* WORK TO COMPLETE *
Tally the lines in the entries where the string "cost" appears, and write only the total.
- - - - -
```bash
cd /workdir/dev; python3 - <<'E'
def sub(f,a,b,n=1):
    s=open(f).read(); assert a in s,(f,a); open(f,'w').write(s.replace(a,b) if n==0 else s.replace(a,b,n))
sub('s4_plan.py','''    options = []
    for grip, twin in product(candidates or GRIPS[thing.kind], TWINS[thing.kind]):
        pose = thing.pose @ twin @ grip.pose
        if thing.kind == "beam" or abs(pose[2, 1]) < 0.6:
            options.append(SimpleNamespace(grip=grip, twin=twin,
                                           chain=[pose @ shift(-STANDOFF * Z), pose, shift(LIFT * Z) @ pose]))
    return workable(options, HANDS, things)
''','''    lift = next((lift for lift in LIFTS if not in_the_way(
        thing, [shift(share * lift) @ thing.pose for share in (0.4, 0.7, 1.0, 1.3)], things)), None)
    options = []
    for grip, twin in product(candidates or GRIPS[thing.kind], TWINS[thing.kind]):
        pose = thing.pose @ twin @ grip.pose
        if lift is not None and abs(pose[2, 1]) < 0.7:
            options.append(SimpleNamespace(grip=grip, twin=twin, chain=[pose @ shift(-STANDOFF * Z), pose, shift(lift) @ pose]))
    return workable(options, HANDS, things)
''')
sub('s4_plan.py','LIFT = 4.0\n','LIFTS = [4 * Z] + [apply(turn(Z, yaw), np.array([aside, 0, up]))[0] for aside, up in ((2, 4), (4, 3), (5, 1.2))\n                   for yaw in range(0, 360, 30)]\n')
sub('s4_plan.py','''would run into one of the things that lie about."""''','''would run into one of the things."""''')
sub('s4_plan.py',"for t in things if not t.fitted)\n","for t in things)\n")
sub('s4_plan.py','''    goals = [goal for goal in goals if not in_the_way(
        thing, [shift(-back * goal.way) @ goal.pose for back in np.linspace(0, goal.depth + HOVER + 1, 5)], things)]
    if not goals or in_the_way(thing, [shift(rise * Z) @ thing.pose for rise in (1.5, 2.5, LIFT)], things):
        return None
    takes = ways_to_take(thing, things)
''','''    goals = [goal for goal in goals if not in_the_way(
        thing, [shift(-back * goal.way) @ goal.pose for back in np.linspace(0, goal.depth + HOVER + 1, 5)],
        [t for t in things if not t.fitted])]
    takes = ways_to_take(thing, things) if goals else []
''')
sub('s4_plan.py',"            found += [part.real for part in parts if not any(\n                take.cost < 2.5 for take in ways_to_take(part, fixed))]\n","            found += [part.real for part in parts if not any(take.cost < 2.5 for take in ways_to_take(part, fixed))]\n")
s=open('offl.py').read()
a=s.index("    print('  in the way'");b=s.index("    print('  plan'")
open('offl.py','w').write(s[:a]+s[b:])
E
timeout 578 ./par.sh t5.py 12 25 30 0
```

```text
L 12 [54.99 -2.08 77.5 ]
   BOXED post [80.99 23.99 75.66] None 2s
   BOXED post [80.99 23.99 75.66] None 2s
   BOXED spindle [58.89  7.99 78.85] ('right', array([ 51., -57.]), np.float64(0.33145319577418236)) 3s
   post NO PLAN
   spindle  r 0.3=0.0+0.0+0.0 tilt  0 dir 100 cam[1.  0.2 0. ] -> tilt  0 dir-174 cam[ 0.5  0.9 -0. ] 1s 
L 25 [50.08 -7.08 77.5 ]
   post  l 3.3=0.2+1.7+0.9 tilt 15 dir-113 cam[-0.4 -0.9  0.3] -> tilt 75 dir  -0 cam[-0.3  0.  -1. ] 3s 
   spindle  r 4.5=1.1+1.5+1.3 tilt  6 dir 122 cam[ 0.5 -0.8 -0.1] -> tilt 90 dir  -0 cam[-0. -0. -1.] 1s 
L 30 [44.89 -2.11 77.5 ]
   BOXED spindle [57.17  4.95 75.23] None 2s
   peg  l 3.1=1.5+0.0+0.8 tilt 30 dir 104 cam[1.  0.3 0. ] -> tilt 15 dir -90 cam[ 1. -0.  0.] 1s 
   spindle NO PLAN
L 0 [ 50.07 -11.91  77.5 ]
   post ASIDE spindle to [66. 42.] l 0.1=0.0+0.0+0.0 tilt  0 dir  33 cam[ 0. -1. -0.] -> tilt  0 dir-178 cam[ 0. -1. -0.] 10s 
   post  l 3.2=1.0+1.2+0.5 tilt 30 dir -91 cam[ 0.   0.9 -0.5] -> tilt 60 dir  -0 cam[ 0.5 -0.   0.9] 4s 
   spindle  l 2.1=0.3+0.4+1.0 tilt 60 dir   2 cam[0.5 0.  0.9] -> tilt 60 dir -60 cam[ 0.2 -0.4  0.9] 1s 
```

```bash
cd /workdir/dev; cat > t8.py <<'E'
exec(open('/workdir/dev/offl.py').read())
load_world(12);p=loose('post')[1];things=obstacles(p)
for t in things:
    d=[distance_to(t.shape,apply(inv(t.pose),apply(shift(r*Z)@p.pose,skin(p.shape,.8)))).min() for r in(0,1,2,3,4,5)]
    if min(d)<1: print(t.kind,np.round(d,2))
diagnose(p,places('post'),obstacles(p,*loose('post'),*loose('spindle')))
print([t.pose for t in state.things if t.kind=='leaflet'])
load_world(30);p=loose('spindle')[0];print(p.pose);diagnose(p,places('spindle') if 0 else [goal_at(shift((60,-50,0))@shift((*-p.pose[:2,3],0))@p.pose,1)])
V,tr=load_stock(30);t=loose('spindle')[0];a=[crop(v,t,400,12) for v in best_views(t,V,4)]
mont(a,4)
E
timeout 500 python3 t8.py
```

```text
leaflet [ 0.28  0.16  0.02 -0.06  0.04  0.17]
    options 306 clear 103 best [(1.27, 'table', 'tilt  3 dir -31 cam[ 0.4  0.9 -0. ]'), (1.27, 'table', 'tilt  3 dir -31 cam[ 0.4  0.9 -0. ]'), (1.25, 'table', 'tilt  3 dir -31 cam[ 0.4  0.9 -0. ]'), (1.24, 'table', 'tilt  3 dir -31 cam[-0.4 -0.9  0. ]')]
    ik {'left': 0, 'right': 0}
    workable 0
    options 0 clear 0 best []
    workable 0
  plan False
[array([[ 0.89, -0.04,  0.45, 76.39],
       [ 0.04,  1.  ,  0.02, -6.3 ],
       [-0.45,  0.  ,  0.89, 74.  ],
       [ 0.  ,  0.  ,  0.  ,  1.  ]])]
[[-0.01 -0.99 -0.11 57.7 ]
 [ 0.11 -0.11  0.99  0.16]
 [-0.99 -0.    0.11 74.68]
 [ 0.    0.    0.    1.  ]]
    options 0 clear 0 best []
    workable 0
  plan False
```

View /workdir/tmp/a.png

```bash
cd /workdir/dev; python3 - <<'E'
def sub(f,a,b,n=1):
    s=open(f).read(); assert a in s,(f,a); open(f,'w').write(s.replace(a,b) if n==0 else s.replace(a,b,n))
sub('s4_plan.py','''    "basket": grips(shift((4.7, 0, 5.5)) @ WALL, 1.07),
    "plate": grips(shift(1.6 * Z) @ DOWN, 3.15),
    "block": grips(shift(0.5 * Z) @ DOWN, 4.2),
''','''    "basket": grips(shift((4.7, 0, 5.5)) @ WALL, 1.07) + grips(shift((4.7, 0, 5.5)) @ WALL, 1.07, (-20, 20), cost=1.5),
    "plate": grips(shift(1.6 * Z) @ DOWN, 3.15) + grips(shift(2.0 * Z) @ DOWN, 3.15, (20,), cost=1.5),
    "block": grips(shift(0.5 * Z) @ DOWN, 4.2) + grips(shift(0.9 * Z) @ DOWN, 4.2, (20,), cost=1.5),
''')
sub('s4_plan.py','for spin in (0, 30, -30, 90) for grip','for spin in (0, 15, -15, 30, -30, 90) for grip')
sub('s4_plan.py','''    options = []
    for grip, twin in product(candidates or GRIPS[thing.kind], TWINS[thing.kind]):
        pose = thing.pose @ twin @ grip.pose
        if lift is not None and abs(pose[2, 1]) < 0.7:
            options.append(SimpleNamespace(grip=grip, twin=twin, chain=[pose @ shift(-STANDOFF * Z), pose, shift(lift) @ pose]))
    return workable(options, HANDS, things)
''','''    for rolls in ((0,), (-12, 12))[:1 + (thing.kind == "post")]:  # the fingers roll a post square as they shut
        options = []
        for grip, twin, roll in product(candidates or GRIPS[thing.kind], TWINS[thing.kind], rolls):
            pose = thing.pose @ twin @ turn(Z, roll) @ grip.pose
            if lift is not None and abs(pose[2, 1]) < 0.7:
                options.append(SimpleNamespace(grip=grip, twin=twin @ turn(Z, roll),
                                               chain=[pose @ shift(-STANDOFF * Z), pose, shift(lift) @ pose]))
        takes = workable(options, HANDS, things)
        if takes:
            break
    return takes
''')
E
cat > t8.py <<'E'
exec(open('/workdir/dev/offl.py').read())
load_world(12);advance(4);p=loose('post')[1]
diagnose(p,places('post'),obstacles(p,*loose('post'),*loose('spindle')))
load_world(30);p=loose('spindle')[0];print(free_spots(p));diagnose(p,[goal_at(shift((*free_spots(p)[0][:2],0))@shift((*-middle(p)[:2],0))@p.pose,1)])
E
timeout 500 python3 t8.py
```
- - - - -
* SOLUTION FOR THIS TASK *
4